Famed Aviatrix Dies At Age 85

Claire L. Walters, a flight instructor, co-founder of the Palms to Pines air race and owner of a popular flight school in Santa Monica that graduated thousands of pilots, has died at age 85.

She died Jan. 1 at Cedars-Sinai Medical Center in Los Angeles of coronary failure following surgery, said her daughter, Susie Brittingham.

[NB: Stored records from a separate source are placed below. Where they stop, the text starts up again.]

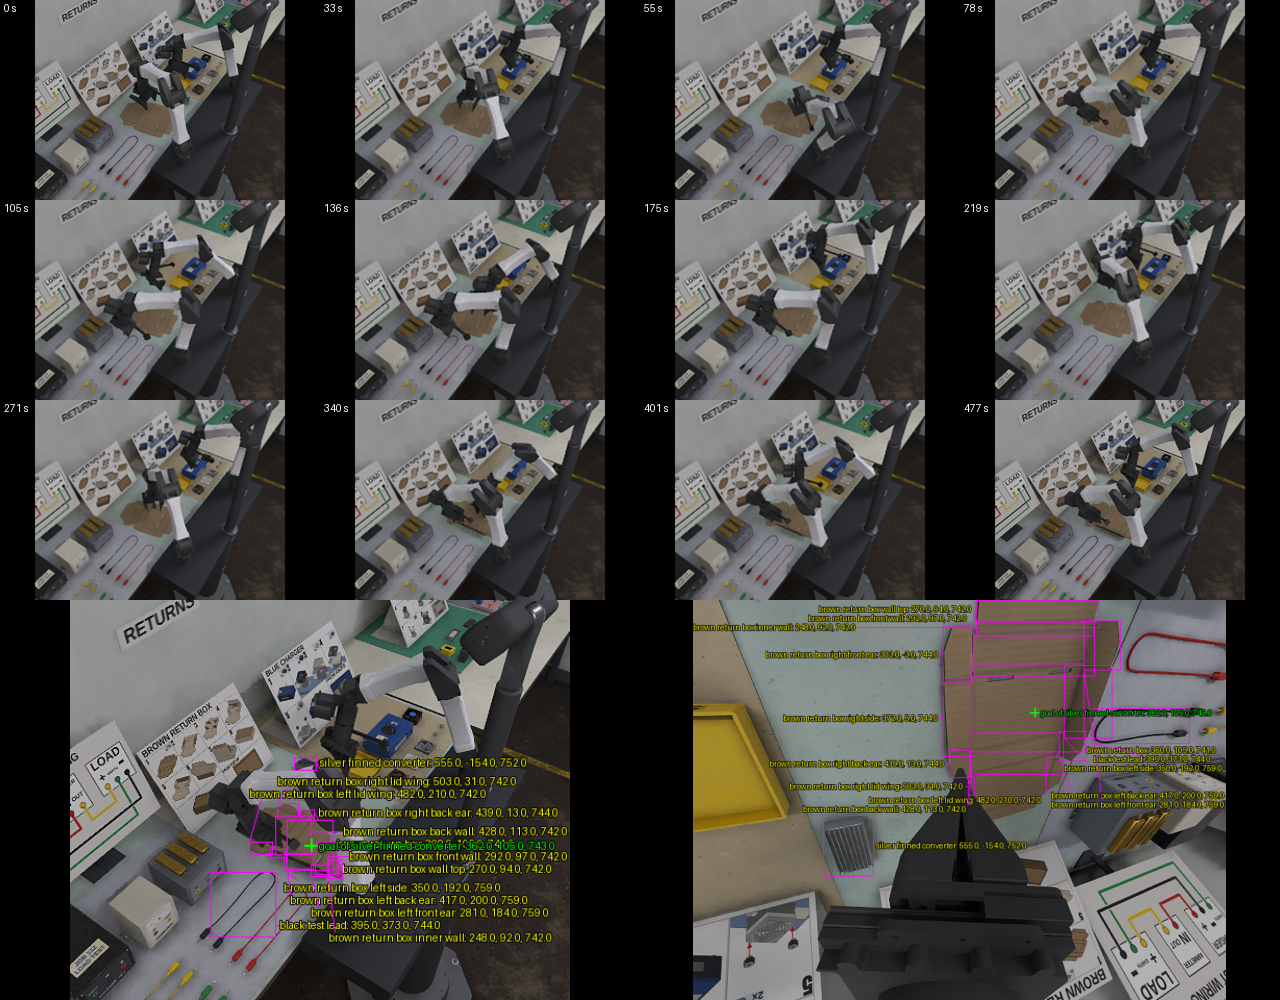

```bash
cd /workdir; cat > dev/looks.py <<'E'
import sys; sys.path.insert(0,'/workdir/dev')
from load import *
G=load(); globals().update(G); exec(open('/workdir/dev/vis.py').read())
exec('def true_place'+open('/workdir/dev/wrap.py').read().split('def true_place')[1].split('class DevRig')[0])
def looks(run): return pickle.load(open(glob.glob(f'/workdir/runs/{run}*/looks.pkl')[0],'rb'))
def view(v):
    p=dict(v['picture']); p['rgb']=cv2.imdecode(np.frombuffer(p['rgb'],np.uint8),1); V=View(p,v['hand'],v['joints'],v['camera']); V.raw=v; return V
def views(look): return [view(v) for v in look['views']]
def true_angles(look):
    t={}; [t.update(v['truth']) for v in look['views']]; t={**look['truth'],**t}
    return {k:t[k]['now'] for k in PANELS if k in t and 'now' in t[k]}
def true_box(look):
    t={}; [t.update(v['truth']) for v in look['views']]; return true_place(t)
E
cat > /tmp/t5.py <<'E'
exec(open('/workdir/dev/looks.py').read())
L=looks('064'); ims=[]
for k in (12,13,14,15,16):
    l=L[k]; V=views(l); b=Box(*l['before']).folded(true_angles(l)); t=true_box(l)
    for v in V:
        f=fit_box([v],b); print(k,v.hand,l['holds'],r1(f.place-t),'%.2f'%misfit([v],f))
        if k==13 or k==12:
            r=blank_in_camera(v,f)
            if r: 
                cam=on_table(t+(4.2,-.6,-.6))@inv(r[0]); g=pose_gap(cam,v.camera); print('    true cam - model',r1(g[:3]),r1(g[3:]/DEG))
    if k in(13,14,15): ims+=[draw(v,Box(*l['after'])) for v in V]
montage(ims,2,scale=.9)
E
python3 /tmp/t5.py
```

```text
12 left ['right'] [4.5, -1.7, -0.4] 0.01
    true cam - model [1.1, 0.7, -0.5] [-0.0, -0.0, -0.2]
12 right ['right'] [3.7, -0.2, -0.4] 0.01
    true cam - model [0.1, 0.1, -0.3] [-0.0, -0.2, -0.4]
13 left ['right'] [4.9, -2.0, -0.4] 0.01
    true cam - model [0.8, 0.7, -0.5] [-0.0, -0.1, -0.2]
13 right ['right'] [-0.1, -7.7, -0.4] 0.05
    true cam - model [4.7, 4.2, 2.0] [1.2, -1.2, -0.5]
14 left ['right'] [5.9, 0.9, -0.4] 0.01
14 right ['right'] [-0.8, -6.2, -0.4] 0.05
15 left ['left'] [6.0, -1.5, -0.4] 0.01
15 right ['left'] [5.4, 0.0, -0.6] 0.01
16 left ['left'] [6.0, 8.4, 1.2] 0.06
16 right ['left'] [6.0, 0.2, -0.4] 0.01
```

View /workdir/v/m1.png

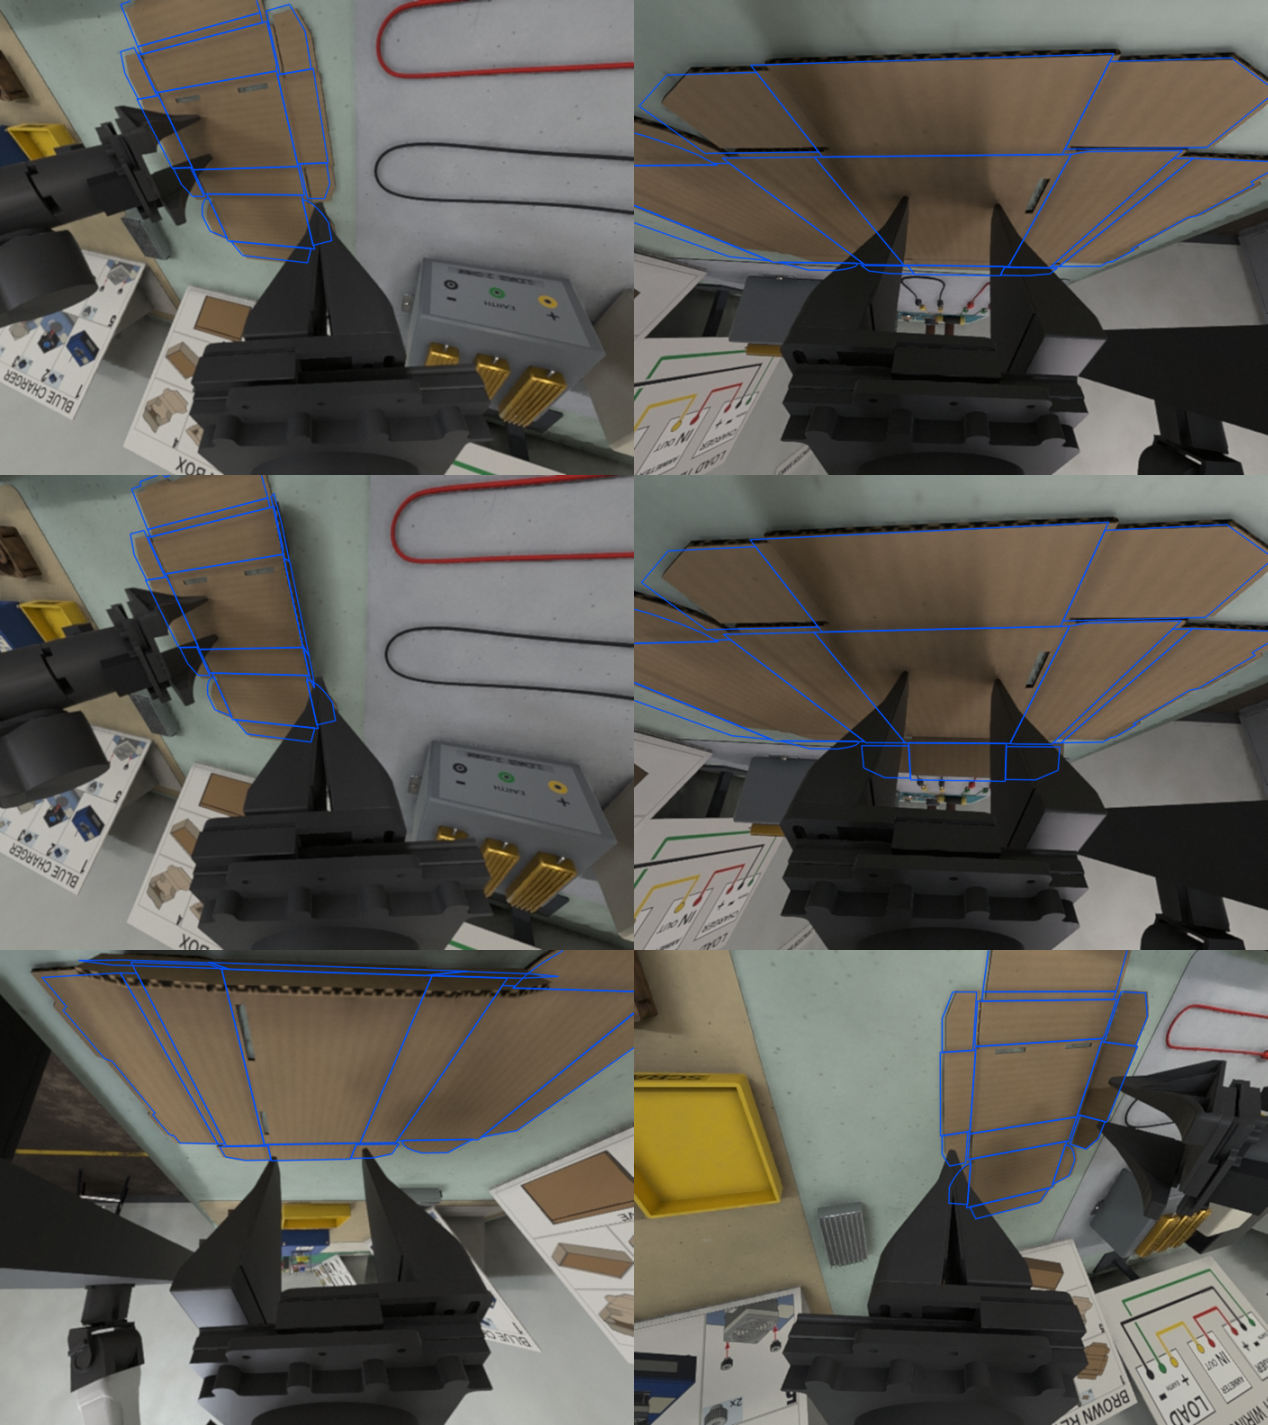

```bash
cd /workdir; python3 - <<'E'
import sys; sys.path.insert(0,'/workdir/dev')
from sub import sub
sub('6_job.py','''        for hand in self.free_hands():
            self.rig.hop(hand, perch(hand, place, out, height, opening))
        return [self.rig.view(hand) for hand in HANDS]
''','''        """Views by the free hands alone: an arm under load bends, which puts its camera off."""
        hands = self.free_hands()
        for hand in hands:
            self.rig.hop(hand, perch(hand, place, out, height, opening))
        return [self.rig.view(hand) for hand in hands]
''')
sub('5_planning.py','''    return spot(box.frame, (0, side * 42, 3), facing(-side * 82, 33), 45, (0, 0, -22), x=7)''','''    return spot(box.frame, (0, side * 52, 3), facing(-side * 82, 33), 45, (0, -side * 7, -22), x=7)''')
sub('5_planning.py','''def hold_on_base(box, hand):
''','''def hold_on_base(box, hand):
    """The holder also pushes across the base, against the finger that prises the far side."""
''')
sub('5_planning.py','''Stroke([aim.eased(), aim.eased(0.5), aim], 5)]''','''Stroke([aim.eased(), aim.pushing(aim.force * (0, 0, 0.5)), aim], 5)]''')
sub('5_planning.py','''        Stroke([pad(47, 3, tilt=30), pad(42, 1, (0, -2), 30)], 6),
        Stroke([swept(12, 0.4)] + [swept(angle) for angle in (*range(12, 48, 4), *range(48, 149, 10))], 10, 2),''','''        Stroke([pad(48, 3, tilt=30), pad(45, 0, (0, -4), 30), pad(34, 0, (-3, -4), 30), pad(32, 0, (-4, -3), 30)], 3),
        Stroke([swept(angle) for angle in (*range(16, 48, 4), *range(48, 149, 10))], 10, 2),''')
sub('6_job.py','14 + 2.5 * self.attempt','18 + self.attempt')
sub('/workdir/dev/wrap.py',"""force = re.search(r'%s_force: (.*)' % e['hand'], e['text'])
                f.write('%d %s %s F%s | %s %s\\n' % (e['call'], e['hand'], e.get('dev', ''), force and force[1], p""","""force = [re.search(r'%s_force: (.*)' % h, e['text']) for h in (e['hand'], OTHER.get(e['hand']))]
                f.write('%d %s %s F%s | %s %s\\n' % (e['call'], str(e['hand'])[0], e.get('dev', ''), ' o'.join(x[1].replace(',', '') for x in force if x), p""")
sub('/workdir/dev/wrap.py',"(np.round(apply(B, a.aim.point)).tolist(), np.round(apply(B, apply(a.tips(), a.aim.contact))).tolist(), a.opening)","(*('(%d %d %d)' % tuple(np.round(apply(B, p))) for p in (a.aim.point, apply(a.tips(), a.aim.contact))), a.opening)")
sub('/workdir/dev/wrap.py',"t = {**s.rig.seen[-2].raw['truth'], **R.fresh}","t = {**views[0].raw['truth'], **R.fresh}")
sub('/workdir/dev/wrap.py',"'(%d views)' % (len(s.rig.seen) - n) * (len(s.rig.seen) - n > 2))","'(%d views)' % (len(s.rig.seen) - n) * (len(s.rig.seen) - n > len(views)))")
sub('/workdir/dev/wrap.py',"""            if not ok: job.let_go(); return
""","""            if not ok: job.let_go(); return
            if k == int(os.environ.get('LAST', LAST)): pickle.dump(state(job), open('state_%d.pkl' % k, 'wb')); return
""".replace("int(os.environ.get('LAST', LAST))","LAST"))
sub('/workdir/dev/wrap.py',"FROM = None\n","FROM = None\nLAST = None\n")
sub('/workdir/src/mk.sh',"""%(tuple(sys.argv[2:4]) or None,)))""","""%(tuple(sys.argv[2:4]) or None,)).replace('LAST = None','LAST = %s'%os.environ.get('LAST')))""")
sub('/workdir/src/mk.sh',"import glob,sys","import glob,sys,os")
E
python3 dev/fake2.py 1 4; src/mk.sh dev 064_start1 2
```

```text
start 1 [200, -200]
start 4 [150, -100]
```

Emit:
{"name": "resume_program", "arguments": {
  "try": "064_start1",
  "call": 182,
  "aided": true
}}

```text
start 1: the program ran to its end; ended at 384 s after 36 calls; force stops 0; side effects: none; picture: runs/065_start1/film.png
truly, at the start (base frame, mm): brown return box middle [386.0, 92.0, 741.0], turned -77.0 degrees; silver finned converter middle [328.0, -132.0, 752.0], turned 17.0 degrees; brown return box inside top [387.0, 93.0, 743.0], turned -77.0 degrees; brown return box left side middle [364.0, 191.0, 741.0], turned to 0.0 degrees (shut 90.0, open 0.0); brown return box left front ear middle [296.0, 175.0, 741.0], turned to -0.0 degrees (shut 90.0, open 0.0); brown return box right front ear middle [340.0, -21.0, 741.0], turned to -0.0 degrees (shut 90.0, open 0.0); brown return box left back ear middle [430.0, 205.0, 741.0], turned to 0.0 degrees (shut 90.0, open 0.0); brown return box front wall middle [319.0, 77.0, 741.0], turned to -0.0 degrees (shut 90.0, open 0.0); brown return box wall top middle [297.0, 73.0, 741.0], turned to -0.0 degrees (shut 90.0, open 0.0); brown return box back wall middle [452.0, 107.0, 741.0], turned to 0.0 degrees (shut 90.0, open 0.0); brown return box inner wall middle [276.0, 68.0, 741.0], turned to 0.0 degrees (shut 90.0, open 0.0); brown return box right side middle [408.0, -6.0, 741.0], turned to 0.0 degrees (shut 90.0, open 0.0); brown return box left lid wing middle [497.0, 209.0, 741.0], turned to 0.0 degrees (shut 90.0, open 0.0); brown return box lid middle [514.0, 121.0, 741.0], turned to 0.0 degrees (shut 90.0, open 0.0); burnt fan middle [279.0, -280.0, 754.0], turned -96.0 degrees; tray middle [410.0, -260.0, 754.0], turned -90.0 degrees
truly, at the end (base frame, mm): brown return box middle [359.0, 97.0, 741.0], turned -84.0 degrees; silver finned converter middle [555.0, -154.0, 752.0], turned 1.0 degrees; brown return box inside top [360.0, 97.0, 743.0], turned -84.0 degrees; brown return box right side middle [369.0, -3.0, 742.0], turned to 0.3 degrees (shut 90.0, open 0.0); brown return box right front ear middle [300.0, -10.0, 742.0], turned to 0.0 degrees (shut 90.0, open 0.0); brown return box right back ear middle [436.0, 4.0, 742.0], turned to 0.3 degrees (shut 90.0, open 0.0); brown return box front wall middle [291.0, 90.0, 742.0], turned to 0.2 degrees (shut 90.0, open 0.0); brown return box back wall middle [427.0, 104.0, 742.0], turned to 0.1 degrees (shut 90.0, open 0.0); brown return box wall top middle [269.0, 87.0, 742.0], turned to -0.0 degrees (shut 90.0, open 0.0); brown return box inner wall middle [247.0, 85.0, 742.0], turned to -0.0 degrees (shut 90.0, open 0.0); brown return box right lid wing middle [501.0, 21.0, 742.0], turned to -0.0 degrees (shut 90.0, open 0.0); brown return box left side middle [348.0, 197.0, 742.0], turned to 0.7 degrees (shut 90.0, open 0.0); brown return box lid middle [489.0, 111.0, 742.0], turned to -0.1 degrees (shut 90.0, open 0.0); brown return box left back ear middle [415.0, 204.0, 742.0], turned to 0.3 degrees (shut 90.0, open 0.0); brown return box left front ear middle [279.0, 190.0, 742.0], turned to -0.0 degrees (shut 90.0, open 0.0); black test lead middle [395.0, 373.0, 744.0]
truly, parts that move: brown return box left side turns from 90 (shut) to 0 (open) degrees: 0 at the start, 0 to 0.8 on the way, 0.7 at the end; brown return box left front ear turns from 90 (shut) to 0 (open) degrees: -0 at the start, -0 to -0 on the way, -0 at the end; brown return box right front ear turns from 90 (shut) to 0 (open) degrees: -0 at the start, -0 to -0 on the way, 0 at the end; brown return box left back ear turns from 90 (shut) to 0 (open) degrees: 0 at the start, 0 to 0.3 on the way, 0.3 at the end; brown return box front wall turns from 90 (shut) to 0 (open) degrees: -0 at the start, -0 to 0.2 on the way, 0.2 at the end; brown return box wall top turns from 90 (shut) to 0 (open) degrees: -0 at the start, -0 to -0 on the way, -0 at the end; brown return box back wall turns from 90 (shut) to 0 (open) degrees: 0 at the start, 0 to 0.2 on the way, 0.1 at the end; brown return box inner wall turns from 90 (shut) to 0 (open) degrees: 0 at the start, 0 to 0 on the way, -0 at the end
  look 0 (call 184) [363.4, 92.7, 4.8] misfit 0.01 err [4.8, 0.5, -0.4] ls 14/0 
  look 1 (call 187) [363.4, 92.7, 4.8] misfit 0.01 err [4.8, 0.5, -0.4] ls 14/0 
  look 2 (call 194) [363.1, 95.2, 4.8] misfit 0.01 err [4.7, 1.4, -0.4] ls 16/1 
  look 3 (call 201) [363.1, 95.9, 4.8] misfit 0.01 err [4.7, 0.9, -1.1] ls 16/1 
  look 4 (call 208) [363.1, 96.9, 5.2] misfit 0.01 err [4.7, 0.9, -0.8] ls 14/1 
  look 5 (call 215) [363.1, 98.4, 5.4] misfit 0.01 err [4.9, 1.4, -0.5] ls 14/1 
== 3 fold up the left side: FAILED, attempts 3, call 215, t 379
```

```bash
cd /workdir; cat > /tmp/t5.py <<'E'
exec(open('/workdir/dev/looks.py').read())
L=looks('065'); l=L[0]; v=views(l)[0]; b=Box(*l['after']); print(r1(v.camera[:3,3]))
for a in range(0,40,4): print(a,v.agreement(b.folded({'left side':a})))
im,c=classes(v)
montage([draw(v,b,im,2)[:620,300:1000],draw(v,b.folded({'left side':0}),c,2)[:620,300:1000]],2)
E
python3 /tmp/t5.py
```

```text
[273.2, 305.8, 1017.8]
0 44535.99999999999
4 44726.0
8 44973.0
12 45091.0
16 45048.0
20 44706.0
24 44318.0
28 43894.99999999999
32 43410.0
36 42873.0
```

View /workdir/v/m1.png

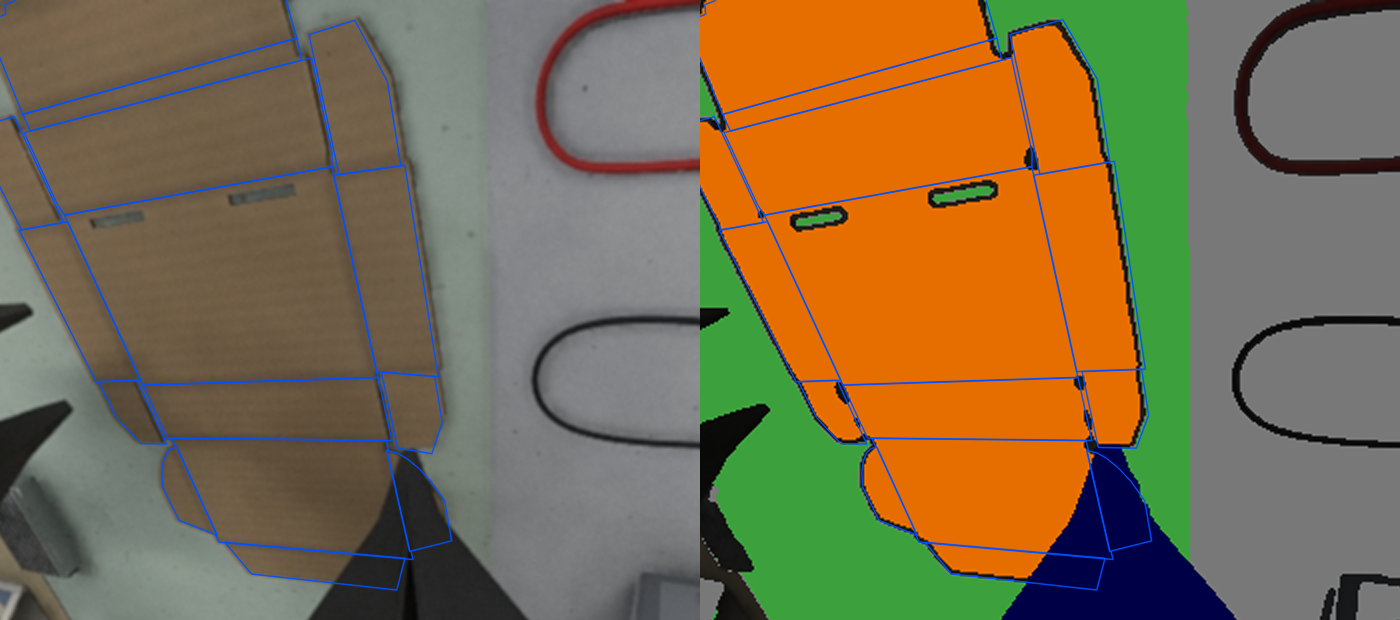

A frequent competitor in woman-only air races, she was a key fundraiser for the 99s Museum of Women Pilots. Walters, along with her twin sister, Betty, was enthralled with aviation from an early age.

By 1941, at age 17, she had flown solo and was on her way to fulfilling a goal first declared in grade school - to become a pilot and teach others how to fly.

"At a time when women were in the kitchen, and they were not in airplanes, Claire was one of 100 female flight instructors in the 1940s," C.J. Strawn, a pilot and fellow member of the Ninety-Nines, told the Los Angeles Times. "She was a dynamo and had such a passion for aviation and women fliers."

In 1951, Walters won the Powder Puff Derby she helped re-establish in the late 1940s . On the way home married one of her students, a future commercial pilot.

She founded the Claire Walters Flight Academy in 1960 and since 1987, had mainly flown as a pilot examiner for the FAA. When a former student asked her to establish an air race from Santa Monica to Independence, Ore., she helped start the Palms-to-Pines competition in 1970.

The race, which now ends in Bend, Ore., is the longest-running all-female air race, Strawn said. Walters, who logged 40,000 miles in the cockpit, guided her final flight several years ago, as a co-pilot in the Palms-to-Pines contest, the times noted.

In 1999 she wrote a memoir with her twin sister, a sailplane champion, called "This Flying Life," In it she explained that the twins were obsessed with aviation, from an early age.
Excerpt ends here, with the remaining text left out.